In your own words, explain why (a) \(\Delta S^{\circ}\) is negative for a reaction in which the number of moles of gas decreases. (b) we take \(\Delta S^{\circ}\) to be independent of \(T\), even though entropy increases with \(T\). (c) a solid has lower entropy than its corresponding liquid.

Short Answer

Expert verified
Question: Explain why the standard entropy change is negative for a reaction in which the number of moles of gas decreases. Answer: The standard entropy change (ΔS°) is negative for reactions with a decrease in moles of gas because a reduction in moles results in a decreased number of possible microstates, leading to a decrease in entropy as entropy is a measure of disorder or randomness in a system.

Step by step solution

01

(a) Explanation of negative ΔS° for reactions with decreasing moles of gas

Entropy (S) is a measure of the degree of disorder or randomness in a system.
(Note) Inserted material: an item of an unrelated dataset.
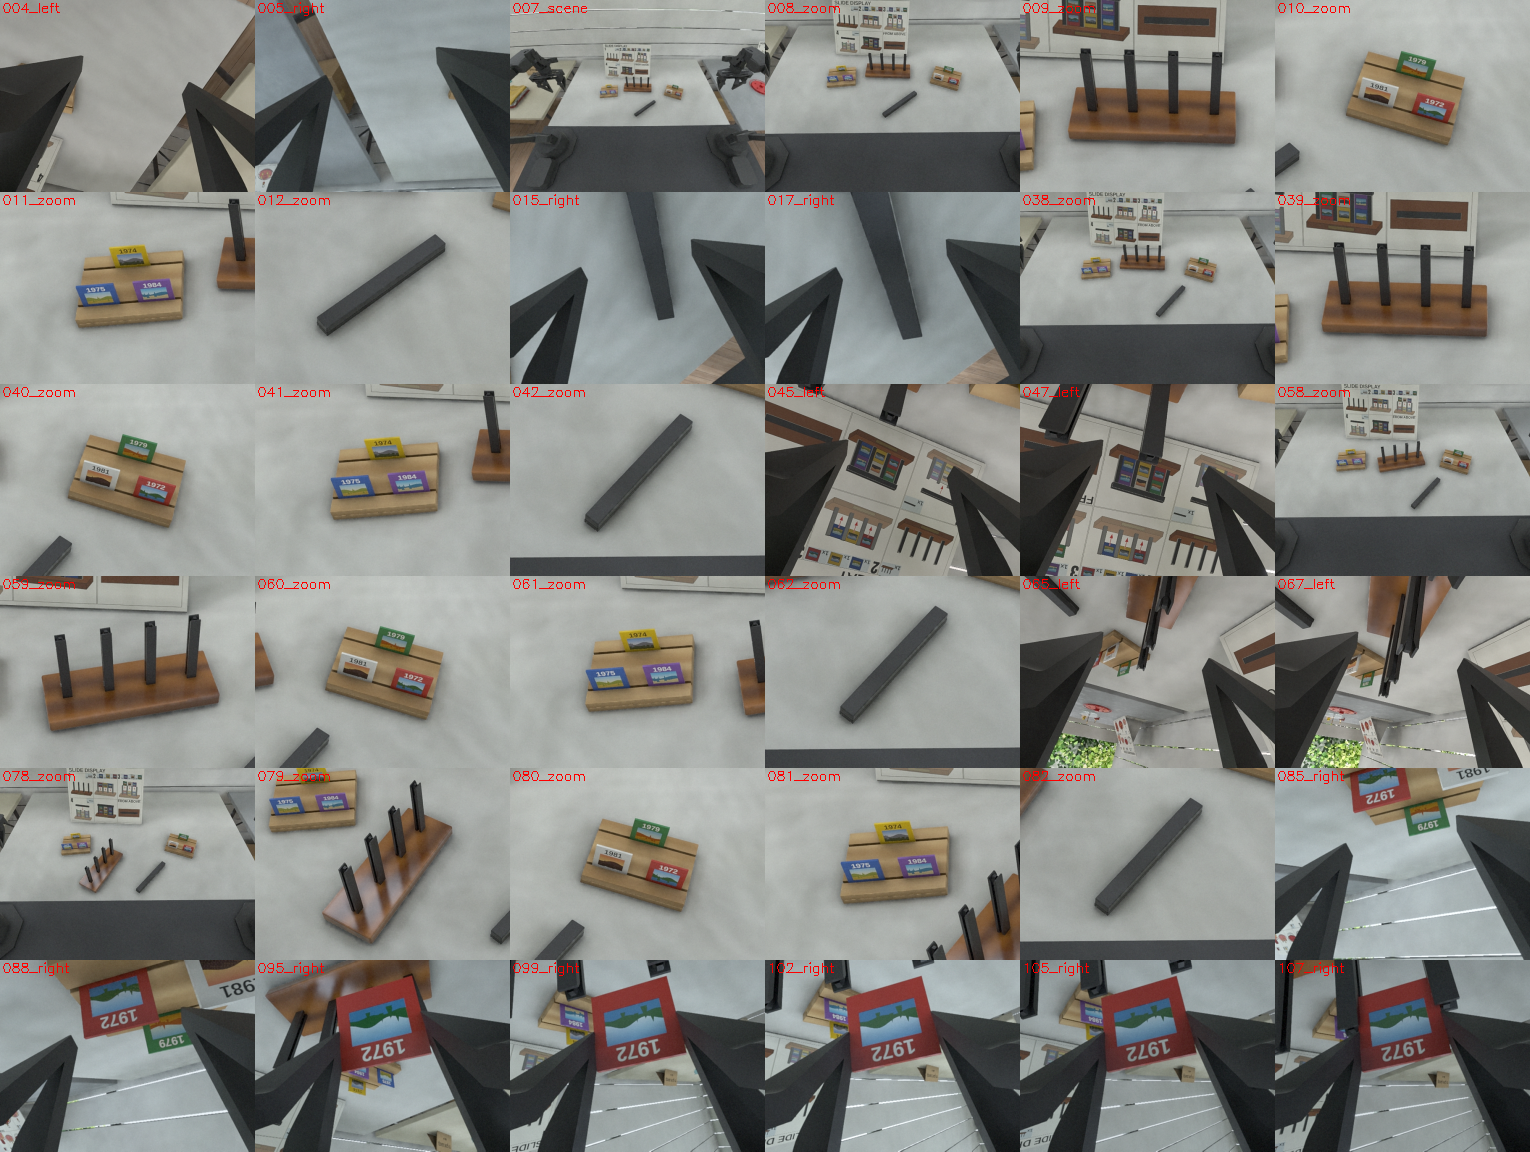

A higher entropy corresponds to a higher number of possible microstates (the arrangements of atoms or molecules in a system). When the number of moles of gas decreases in a reaction, the total number of molecules in the system also decreases, which subsequently reduces the number of possible microstates. A reduction in possible microstates leads to a decrease in entropy. Therefore, the standard entropy change (ΔS°) is negative for reactions with a decrease in moles of gas.
02

(b) Explanation for considering ΔS° independent of T

Although entropy increases with temperature, we often treat the standard entropy change (ΔS°) as independent of temperature when dealing with relatively small or narrow temperature ranges. This is because, in such cases, the variation in entropy with temperature is negligible for practical purposes. This simplification allows us to more easily analyze and predict the behavior of chemical reactions without having to account for temperature changes constantly. For larger temperature ranges or systems with significant temperature sensitivity, a more accurate analysis involving the temperature dependence of ΔS° might be required.
03

(c) Explanation for lower entropy of a solid compared to its corresponding liquid

In a solid, the particles are arranged in a highly ordered, fixed structure, with a relatively low number of possible microstates. The particles are held together by strong forces, and their movement is restricted to vibrations around fixed positions. As a result, the degree of disorder or randomness is quite low in a solid. In contrast, in a liquid, the particles are more randomly arranged and have more freedom to move around. The forces binding the particles together are weaker than in a solid, allowing for a greater number of possible microstates. Therefore, the degree of disorder or randomness is higher in a liquid compared to a solid. Due to the higher number of microstates and greater disorder in a liquid, its entropy is higher than its corresponding solid.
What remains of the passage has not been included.